CFO: DirecTV Better Than Netflix — in Latin America14 Sep, 2012 By: Erik Gruenwedel
CFO Pat Doyle tells investor group No.1 satellite TV operator would be interested in merging with No. 2 Dish Network
With more than 9 million subscribers in Latin America generating $224 million in operating profit during its most recent fiscal period, DirecTV believes its satellite TV service and nascent on-demand movie platforms trump Netflix entry into the market, CFO Pat Doyle told an investor group.
Speaking Sept. 13 at the Bank of America–Merrill Lynch Communications, Media & Entertainment Conference in Beverly Hills, Calif., Doyle said Netflix’s troubles with broadband infrastructure, credit card payments and other issues in Latin America underscore the challenges of the region.
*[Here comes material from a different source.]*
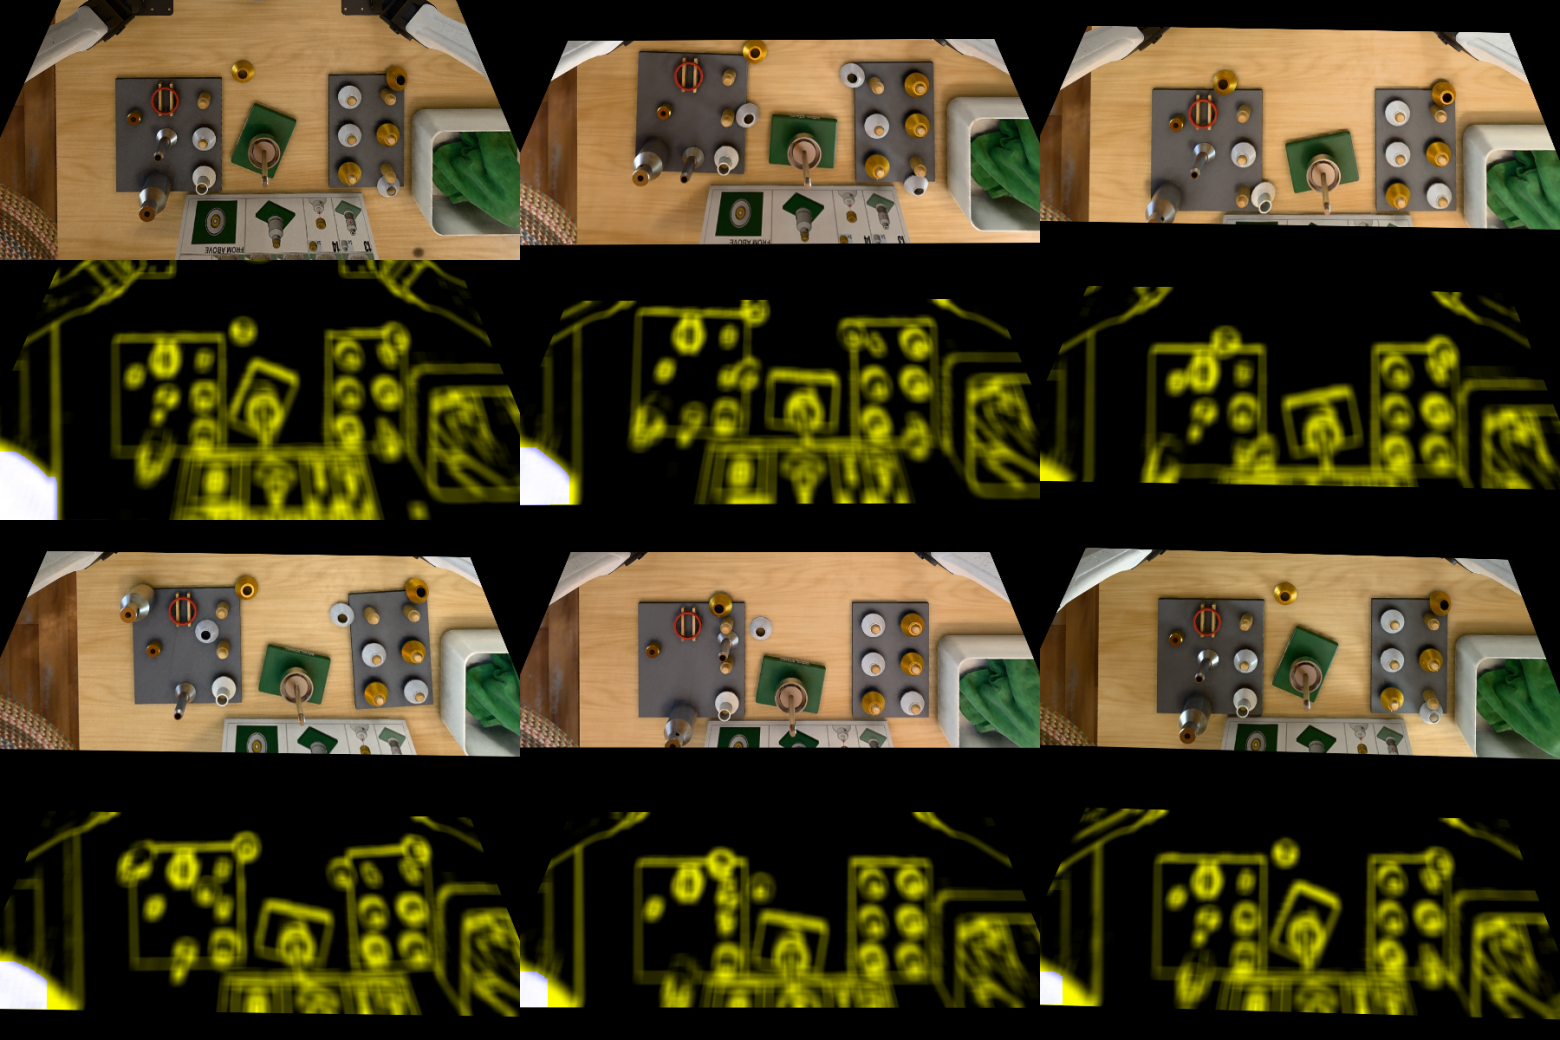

Netflix recently revealed reaching 1 million subs in Latin America — a tally that trails its service in Canada and matches the subscription video-on-demand pioneer’s most-recent foray into the United Kingdom and Ireland in January.
Doyle called Netflix a “non-event” thus far in regards to being a viable competitor to satellite TV in Latin America.
“With the relationships we have with local content owners, [our CEO] feels like we have a much better product than Netflix has right now,” Doyle said, adding that the dearth of broadband penetration in the region won’t be solved in the near term.
The CFO said DirecTV has superior content license deals with studios and local media holders — a reality he said stymies outside competitors even as strong as Netflix — from entering the market. DirecTV also recently launched an on-demand movie service that allows subs the ability to watch new releases via satellite or over the Internet.
Indeed, while the average monthly revenue per Latin America subscriber for DirecTV tops $57 compared to around $8 for Netflix, DirecTV offers lower cost bundles of TV programming, sports and movies in Spanish priced from $4.99 a month. Netflix does not carry live sports programming.
“We don’t feel like [Netflix] would be a threat, even if they had gotten off to a good start and had great content,” Doyle said.
Meanwhile, the CFO said DirecTV would be willing to consider a merger with No. 2 satellite operator Dish Network if the regulatory environment was conducive. Dish chairman Charlie Ergen had floated the idea if the Federal Communications Commission approved the proposed merger between AT&T and T-Mobile. The FCC denied that merger.
“We were certainly hoping for some clarity on the AT&T-T-Mobile deal,” Doyle said. “Obviously, we didn’t get the clarity that we were looking for.”
He said there is a lot of value to the consumer and corporate synergies of a combination between Dish and DirecTV. Both companies have primarily focused on delivering multichannel video content to subs, with DirecTV co-opting with Verizon’s FiOS TV and AT&T’s U-verse for telecommunications subs.
Indeed, about 3 million DirecTV households have broadband connectivity through a third party, with 4 million projected by 2013, Doyle said, adding that the service is comfortable using somebody else’s pipe for its customers’ high-speed Internet needs.
“We’ll see how the elections turn out and if that changes people’s views [regarding a merger],” Doyle said. “That’s a combination that would be good for the consumer and should get done. We would be interested in that opportunity if it was achievable.”